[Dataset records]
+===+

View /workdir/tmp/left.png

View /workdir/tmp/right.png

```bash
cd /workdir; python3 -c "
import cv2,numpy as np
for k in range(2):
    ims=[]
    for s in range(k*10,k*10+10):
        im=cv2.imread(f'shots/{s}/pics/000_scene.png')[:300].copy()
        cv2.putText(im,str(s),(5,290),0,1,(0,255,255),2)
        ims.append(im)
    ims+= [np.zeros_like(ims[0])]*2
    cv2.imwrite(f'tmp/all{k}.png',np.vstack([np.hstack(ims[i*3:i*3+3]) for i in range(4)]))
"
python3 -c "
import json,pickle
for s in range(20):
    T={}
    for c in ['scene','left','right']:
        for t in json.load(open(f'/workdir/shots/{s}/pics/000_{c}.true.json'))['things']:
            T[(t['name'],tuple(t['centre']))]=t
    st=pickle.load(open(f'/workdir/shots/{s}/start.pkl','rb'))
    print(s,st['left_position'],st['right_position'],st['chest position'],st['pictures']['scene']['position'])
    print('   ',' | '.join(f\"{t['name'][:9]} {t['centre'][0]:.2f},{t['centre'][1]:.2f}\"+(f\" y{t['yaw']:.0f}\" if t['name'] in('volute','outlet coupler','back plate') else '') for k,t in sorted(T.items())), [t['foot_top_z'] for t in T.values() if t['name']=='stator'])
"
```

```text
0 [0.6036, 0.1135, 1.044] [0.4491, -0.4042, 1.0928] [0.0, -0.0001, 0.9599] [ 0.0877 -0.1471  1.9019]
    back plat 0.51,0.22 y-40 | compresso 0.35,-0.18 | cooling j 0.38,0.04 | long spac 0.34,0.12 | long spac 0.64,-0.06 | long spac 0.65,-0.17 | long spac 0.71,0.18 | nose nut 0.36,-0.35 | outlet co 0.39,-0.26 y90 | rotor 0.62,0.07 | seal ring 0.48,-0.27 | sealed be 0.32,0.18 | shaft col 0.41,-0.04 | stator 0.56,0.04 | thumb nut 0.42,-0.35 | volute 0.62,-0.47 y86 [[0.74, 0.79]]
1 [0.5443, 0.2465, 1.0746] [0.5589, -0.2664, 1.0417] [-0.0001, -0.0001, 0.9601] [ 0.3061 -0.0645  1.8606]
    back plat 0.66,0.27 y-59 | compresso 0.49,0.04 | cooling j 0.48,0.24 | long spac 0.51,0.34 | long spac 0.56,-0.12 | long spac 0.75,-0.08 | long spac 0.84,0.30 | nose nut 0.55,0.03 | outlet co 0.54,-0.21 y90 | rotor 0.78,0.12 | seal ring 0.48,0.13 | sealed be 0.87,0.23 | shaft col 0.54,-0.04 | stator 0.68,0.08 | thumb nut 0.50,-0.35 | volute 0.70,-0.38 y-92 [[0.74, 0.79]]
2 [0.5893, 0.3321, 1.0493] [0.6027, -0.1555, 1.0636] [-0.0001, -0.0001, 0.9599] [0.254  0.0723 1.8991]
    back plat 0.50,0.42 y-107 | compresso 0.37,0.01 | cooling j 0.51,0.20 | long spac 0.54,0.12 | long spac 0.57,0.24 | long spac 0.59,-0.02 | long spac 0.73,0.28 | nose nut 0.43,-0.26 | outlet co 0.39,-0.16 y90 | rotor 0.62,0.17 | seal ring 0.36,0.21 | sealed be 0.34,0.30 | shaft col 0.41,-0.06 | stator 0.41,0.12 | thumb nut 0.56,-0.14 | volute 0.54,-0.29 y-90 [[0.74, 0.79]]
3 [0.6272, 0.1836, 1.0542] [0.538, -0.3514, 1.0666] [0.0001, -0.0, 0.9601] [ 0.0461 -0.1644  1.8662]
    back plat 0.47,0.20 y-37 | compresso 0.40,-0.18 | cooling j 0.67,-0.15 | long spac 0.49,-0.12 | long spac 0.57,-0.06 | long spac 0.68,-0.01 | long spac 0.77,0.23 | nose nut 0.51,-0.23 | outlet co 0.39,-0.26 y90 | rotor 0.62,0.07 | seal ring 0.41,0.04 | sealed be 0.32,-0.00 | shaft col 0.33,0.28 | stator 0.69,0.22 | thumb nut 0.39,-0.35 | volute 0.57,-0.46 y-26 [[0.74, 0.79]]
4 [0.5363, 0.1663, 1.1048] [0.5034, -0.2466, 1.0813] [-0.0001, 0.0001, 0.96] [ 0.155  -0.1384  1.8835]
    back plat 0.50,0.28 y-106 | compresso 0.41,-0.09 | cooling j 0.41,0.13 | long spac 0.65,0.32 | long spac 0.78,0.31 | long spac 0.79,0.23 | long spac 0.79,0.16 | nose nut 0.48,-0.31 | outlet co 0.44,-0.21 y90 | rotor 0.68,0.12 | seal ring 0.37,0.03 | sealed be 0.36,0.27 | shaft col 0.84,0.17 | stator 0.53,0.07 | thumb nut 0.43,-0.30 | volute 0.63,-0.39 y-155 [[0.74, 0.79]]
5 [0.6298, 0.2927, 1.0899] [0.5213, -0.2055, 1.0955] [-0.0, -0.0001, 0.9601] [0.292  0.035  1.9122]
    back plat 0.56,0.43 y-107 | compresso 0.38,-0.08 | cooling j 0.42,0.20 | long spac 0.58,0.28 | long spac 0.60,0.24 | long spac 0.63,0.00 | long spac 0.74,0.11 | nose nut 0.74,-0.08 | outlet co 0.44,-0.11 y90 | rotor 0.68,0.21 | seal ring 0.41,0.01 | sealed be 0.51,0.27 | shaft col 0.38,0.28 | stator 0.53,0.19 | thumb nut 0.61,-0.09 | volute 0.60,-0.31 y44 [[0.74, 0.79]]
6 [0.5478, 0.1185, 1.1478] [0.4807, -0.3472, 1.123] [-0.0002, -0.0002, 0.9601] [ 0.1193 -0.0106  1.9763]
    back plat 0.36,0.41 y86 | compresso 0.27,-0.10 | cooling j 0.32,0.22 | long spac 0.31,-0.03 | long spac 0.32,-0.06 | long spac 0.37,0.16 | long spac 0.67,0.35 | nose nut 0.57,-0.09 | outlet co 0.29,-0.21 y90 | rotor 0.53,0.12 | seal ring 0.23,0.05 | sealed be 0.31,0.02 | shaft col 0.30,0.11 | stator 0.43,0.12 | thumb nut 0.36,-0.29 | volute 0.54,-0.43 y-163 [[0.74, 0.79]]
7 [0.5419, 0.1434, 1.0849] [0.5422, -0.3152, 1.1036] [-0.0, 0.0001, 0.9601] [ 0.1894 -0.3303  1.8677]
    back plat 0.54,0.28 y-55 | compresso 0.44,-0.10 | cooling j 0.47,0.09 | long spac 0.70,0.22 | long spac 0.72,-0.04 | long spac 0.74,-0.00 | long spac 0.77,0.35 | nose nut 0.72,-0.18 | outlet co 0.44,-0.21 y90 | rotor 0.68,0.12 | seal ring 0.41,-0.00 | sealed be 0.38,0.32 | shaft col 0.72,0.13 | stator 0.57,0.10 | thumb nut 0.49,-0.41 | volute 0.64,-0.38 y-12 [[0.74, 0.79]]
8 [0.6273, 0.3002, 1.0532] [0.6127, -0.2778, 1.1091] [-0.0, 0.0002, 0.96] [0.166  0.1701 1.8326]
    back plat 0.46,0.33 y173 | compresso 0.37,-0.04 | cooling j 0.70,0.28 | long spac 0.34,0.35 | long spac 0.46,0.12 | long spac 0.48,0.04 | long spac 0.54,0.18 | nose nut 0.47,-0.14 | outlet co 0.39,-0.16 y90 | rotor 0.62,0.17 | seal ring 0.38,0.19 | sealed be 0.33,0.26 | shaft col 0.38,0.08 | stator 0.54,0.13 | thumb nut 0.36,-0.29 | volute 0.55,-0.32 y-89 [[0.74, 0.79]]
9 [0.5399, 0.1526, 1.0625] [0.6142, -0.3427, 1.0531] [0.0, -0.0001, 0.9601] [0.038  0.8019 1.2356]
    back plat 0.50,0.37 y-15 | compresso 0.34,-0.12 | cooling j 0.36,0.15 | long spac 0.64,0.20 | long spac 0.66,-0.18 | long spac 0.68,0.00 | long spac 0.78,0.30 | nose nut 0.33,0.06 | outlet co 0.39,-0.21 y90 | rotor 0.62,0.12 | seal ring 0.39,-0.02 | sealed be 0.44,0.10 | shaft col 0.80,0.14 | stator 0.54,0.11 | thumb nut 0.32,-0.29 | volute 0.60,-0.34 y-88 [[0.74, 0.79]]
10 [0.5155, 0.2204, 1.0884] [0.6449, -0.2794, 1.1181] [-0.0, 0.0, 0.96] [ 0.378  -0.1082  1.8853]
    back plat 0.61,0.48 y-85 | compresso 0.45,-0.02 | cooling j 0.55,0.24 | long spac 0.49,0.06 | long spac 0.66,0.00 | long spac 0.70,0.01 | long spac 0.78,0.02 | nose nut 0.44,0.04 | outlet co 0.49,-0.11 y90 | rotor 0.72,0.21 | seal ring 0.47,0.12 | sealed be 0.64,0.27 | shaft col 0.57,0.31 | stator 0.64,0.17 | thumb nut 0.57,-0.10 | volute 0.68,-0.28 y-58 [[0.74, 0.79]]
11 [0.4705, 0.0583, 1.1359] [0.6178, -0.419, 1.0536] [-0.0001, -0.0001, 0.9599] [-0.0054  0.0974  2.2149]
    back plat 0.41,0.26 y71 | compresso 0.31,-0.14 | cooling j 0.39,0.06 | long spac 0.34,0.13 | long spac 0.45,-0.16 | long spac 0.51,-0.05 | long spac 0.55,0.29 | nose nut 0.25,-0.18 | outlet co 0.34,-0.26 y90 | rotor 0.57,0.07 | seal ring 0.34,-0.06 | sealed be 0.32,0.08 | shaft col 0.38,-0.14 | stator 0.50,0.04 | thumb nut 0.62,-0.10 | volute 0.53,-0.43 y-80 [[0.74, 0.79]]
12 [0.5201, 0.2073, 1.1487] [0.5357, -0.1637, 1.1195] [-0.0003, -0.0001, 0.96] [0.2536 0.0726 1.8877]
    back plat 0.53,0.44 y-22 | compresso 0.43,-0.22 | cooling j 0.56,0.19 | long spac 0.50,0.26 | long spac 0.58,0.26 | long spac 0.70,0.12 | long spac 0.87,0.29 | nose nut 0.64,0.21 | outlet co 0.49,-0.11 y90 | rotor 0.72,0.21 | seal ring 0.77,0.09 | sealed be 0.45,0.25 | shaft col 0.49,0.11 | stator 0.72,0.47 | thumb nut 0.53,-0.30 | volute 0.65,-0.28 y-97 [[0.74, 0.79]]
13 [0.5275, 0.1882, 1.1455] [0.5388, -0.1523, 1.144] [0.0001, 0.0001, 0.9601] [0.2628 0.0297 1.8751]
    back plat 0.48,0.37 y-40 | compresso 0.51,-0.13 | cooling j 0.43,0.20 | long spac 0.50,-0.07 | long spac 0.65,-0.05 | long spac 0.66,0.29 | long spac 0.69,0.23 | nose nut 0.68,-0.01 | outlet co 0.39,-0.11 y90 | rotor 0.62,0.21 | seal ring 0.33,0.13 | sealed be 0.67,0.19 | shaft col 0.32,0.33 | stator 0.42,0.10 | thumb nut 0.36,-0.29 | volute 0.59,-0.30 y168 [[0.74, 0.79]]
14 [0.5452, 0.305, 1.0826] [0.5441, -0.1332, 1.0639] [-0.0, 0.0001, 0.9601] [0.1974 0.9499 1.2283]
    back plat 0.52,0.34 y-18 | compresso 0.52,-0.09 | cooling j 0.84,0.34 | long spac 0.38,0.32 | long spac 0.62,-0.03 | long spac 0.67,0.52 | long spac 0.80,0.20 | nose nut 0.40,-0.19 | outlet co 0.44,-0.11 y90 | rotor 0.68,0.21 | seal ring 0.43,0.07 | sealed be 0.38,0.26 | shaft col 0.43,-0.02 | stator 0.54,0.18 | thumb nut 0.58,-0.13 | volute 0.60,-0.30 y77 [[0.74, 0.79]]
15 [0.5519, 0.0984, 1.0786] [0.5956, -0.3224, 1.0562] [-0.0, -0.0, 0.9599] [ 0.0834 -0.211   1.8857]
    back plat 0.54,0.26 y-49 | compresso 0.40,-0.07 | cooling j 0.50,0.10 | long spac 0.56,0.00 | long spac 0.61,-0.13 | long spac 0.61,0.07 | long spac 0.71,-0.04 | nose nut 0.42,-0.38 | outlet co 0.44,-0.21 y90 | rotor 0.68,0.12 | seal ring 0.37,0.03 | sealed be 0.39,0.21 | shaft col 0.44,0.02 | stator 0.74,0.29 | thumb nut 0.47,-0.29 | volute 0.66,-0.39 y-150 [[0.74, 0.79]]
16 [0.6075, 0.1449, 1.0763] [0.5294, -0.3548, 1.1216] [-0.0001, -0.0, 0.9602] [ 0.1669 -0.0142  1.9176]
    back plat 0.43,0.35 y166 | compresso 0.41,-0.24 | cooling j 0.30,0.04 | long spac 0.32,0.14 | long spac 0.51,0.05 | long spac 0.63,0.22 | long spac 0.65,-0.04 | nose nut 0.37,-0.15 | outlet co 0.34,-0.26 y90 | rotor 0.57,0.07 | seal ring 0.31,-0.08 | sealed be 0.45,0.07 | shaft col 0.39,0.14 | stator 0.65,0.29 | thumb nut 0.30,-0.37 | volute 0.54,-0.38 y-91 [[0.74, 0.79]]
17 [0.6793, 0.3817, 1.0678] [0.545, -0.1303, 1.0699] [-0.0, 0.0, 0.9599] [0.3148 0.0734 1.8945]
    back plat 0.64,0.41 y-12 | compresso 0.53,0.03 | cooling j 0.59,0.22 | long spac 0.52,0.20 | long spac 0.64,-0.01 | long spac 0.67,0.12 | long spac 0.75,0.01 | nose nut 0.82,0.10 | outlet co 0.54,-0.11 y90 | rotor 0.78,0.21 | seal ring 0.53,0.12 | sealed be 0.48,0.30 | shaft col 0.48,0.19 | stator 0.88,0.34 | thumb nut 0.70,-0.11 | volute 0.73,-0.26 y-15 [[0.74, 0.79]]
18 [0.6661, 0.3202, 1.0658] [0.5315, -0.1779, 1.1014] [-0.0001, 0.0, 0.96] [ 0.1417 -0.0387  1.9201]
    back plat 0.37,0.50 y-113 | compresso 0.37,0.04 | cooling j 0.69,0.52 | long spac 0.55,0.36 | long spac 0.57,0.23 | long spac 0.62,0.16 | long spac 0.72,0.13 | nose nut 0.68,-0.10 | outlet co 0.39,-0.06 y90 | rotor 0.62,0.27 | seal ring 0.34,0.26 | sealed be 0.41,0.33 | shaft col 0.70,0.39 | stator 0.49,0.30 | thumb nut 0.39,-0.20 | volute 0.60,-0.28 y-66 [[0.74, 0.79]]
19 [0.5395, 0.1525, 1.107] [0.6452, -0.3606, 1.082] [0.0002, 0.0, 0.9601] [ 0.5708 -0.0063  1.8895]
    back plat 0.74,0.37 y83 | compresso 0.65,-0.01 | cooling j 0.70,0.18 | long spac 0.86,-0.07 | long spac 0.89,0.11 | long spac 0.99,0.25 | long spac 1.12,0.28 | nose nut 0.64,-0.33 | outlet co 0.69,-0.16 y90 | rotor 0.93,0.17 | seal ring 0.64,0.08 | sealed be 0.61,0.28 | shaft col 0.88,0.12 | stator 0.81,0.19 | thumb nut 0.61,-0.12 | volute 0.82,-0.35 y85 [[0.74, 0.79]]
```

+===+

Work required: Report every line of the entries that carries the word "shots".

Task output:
        im=cv2.imread(f'shots/{s}/pics/000_scene.png')[:300].copy()
        for t in json.load(open(f'/workdir/shots/{s}/pics/000_{c}.true.json'))['things']:
    st=pickle.load(open(f'/workdir/shots/{s}/start.pkl','rb'))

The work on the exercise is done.